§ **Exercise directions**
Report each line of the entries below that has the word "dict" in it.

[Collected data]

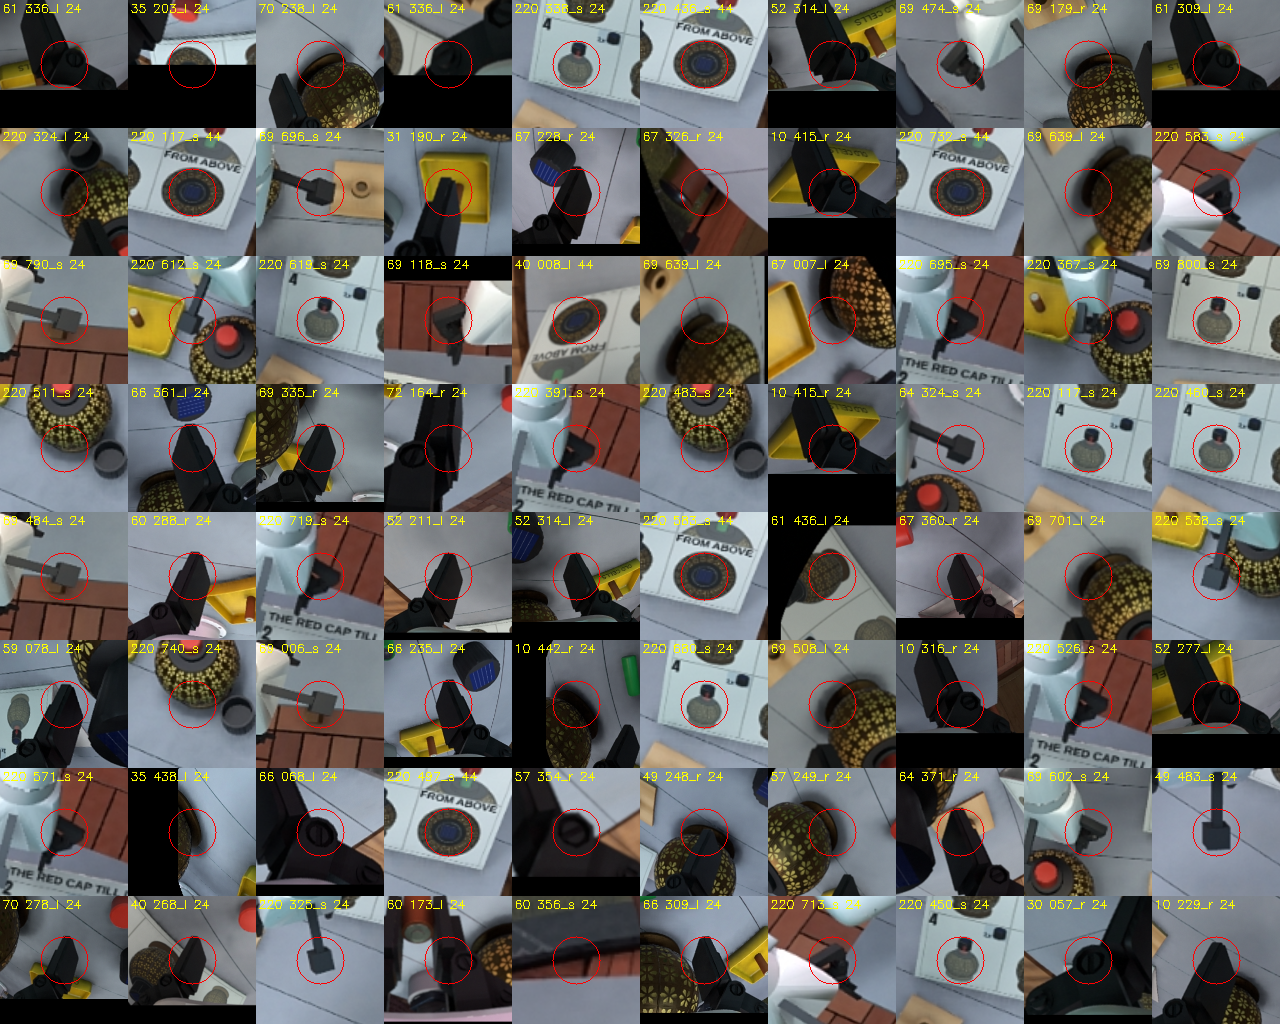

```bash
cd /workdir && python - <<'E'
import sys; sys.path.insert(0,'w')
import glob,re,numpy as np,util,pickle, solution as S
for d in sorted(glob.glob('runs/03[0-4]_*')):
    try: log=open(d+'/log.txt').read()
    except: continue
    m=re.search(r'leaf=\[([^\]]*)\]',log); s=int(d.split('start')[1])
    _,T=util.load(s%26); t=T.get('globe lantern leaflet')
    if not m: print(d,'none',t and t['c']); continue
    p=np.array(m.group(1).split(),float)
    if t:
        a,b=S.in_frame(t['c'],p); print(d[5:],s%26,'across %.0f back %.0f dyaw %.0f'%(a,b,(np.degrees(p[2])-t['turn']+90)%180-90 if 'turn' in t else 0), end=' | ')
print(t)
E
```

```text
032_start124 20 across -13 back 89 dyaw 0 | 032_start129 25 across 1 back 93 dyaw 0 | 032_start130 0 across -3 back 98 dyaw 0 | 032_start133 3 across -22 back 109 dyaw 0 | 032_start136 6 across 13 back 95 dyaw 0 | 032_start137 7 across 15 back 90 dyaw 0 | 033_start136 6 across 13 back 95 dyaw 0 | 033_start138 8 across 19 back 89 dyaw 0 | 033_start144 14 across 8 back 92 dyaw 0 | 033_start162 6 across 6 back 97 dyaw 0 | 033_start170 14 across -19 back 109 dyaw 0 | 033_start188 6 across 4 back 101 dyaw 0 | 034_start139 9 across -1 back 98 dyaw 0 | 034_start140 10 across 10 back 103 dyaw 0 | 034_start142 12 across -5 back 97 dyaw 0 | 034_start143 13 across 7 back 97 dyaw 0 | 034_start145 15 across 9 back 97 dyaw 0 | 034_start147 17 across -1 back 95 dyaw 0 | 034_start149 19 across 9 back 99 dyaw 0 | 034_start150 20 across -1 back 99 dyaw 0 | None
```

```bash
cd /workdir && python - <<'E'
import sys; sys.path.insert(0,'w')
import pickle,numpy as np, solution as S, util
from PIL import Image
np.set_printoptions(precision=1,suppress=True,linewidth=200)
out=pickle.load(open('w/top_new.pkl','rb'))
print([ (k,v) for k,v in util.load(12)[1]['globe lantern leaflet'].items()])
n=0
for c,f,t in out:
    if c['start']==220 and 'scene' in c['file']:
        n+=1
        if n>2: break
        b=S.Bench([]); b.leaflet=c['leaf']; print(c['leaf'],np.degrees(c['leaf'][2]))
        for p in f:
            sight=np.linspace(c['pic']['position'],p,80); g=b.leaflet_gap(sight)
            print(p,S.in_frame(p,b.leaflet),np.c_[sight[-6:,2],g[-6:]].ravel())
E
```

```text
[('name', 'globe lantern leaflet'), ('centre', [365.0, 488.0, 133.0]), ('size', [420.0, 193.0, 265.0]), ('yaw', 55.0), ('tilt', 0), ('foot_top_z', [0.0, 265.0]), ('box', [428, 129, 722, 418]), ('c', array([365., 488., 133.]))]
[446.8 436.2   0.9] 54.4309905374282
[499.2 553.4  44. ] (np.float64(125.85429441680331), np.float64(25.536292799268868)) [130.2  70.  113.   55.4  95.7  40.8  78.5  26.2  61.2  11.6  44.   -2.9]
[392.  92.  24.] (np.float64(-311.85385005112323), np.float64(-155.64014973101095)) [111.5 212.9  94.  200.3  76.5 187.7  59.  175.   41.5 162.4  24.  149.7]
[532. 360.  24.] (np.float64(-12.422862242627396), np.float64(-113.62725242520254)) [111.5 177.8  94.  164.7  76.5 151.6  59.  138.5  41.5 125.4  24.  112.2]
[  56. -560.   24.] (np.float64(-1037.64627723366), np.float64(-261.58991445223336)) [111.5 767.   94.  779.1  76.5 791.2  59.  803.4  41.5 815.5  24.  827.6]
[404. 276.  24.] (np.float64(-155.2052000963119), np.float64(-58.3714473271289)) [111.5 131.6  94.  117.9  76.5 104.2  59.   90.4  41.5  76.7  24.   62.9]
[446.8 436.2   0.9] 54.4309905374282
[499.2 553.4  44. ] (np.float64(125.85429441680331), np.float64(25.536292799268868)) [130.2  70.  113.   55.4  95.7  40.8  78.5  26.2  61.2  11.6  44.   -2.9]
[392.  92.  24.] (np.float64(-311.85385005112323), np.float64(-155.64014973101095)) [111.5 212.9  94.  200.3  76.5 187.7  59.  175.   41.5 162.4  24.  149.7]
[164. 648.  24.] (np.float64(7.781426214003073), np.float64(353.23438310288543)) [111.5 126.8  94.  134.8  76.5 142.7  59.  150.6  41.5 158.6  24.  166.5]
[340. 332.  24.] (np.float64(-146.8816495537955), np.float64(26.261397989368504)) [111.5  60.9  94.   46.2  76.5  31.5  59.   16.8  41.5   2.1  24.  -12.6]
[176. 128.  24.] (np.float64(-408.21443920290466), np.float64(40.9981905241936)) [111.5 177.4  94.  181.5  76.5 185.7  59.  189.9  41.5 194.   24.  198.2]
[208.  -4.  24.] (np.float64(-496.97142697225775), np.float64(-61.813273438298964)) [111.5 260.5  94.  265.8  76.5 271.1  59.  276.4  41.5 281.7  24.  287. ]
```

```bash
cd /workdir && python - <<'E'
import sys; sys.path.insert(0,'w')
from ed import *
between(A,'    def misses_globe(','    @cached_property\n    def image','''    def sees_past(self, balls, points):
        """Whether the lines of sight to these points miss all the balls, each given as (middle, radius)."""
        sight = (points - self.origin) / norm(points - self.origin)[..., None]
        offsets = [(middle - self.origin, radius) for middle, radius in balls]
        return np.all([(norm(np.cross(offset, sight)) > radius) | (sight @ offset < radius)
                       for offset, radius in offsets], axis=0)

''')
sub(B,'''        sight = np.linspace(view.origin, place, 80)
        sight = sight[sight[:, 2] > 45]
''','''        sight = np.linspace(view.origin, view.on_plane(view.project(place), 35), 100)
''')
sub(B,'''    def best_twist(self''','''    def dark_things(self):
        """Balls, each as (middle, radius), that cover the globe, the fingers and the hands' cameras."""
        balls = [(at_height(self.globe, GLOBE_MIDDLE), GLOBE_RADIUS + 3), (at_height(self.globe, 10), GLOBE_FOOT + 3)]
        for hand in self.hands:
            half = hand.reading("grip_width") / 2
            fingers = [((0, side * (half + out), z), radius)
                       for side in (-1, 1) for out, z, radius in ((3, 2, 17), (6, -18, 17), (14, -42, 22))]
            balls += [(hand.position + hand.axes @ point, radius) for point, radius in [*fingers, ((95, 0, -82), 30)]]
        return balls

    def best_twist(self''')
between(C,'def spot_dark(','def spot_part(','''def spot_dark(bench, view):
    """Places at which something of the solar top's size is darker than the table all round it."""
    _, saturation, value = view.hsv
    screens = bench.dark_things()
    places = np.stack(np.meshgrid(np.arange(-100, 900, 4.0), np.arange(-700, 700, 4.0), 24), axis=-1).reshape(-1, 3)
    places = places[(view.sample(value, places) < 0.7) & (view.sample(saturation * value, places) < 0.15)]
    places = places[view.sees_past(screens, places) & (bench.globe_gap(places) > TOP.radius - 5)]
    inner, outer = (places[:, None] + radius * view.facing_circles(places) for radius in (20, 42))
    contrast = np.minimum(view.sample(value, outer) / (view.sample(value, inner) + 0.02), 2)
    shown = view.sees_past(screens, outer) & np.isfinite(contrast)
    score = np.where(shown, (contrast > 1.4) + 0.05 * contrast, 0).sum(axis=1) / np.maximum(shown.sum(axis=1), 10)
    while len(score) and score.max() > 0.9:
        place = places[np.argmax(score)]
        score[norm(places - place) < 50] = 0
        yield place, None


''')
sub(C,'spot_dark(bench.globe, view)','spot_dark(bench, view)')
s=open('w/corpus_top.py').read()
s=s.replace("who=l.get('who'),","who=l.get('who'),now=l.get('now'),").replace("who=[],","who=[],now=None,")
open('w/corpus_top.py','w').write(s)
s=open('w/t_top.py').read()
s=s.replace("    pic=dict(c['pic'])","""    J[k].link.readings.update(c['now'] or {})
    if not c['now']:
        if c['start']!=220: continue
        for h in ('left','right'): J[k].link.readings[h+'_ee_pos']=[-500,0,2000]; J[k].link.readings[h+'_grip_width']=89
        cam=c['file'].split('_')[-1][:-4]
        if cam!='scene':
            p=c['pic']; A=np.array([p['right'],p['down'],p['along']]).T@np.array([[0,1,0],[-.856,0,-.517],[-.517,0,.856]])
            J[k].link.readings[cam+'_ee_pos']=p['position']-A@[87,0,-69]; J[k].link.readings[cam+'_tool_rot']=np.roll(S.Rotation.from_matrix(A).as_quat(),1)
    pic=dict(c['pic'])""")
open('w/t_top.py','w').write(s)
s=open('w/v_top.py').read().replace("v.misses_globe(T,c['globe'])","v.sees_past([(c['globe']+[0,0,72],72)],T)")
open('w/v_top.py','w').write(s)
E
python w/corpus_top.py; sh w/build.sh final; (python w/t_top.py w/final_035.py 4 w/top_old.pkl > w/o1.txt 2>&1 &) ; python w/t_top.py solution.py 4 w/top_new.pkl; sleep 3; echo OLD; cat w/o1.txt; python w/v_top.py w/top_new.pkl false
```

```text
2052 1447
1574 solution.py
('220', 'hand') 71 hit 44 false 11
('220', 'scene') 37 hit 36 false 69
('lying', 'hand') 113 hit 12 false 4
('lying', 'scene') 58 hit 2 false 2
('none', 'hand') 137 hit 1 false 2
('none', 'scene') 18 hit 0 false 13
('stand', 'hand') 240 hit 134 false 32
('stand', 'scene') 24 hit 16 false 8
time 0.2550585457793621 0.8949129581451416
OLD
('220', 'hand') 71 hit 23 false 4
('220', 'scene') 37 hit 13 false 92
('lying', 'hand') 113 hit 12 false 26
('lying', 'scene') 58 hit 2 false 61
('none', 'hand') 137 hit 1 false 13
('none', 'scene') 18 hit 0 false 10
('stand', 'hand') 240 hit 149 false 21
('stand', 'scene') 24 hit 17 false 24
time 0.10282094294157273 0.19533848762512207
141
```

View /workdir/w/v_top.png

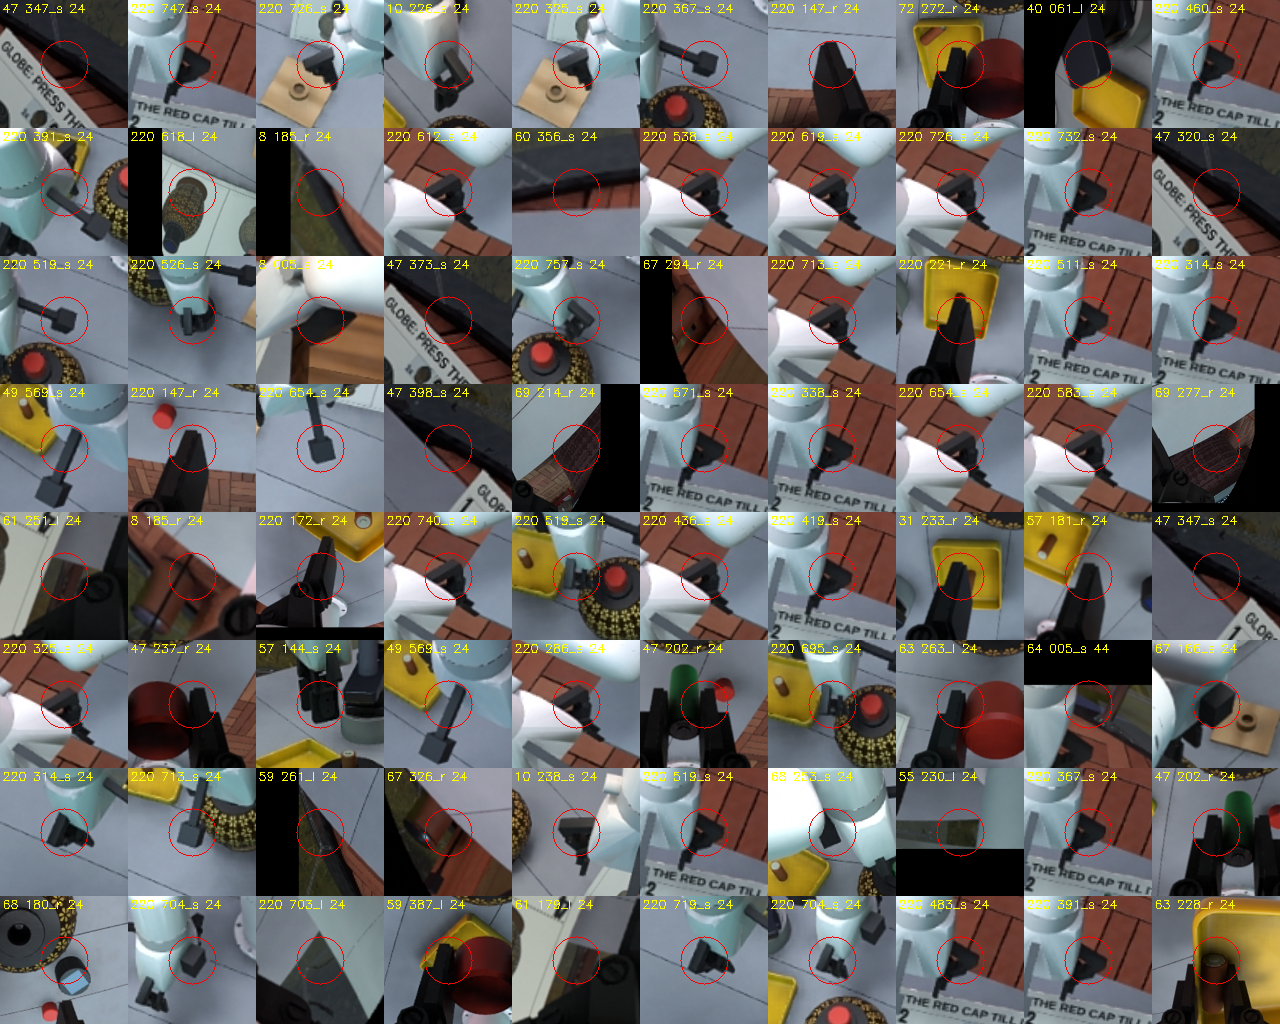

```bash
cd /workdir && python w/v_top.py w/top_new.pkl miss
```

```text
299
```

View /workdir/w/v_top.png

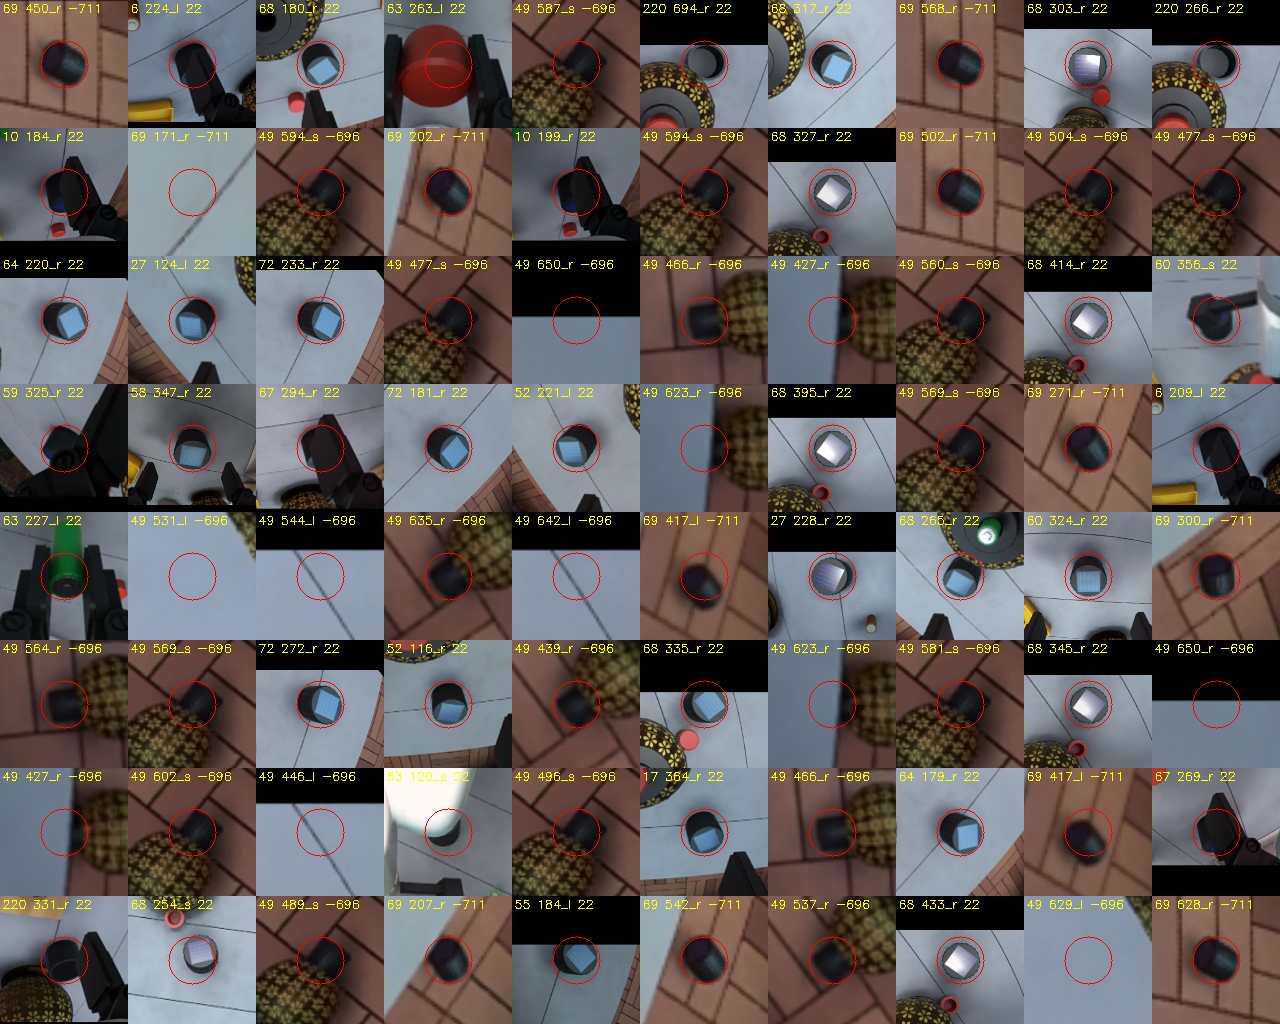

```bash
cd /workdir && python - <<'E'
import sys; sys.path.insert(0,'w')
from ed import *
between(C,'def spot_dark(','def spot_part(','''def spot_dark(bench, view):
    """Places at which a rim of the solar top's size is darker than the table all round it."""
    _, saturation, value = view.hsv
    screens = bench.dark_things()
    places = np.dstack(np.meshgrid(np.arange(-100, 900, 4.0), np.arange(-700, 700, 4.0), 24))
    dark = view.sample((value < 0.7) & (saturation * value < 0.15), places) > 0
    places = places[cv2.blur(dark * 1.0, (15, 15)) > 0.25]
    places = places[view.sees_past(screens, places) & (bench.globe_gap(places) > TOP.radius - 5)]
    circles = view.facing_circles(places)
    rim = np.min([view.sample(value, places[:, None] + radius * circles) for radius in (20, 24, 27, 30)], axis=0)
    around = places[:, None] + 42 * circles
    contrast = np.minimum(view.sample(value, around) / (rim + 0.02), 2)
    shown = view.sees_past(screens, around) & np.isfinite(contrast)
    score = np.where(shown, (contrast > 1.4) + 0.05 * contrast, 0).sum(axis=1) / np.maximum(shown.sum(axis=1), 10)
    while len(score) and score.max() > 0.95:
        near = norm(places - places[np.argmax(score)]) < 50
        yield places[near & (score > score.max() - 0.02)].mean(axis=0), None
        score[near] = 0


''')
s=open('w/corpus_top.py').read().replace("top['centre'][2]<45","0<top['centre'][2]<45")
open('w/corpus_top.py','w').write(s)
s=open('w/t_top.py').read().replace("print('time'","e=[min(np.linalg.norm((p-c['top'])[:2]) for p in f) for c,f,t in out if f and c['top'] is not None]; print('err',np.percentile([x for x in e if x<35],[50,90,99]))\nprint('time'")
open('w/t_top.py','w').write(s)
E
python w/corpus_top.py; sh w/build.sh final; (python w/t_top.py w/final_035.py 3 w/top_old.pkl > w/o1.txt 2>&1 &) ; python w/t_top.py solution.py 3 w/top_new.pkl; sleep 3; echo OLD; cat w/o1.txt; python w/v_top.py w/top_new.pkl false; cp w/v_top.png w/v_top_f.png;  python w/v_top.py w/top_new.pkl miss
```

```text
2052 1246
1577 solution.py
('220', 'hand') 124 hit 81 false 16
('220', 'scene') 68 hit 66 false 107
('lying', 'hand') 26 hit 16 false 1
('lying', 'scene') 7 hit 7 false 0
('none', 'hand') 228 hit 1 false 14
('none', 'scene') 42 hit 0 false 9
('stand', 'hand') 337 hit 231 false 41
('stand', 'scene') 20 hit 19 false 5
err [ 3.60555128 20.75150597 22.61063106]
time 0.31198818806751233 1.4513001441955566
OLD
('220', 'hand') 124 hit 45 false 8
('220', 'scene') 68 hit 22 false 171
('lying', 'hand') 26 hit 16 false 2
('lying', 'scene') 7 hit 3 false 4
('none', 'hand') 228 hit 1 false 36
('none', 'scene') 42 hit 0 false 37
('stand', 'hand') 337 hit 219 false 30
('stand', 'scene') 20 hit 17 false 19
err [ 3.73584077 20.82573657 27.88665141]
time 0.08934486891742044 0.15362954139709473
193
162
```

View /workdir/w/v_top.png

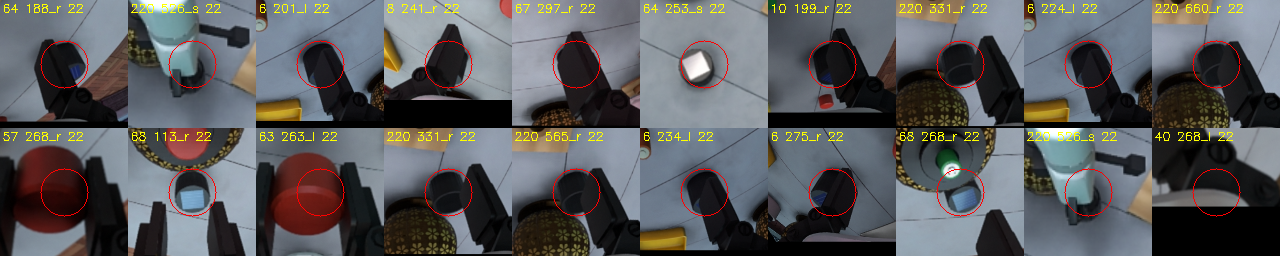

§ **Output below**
s=s.replace("    pic=dict(c['pic'])","""    J[k].link.readings.update(c['now'] or {})
    pic=dict(c['pic'])""")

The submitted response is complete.